Another, less-comprehensive approach would be to measure the declines in occupational employment that have occurred over recent decades to get an indicator of whether particular categories of jobs have been destroyed at an increasing rate. Of course, this depends on how exactly jobs have been classified. But on the BLS classifications, this answer again seems to be negative. Maximum 10-year declines in employment by occupational category were 71% in 1950-60, 42% in 1960-80, 51% in 1980-90, 59% in 1900-2000, and 35% in 2000-2015 (different job categories in each period). Variation yes, but no obvious indication of acceleration here.

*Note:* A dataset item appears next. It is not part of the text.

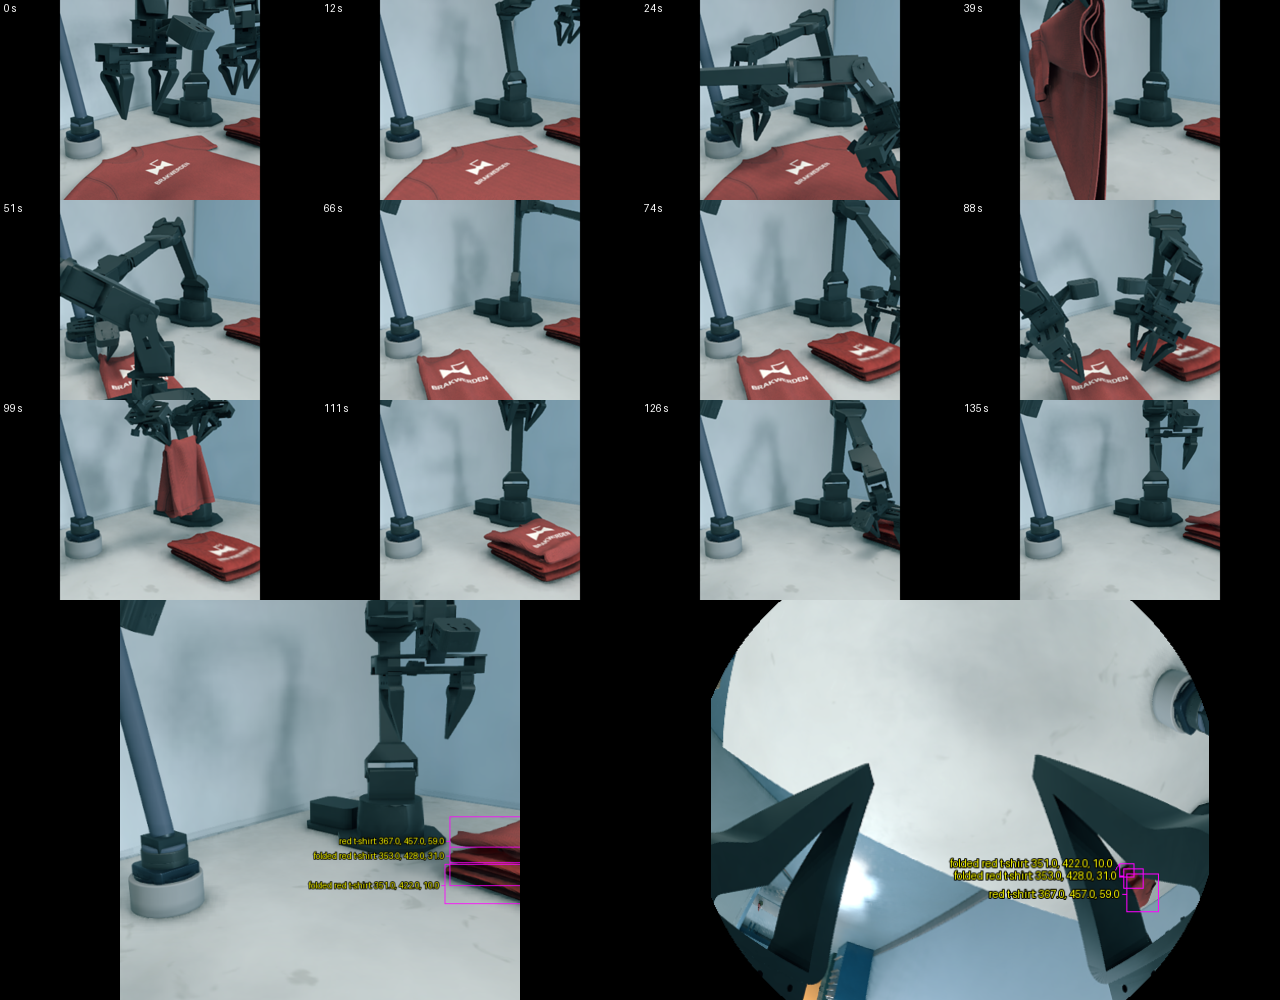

Robots and ever-better robots are coming — indeed, are already coming, including to China. In 2016, an estimated 90,000 robots were installed in China, roughly one-third of the world total, although China lags far behind the countries with the largest number of robots per 1,000 employees. South Korea leads, followed by Singapore, Japan, and Germany in that order — all rapidly aging societies. But if the recent past is any guide, they will take a long time to replace labor even in jobs where replacement by robots is technically possible. And the enhancements to productivity will either lower prices and/or raise incomes for someone (owners of the robots, or the firms that make them). The enlarged real incomes — and the increased leisure that robots will enable — will lead to expansion in other industries, possibly remote from where the robots are used. Americans, and probably others as well, seem to have a potentially insatiable demand for new gadgets and for new experiences.

Richard N. Cooper is the Maurits C. Boas professor of international economics at Harvard University.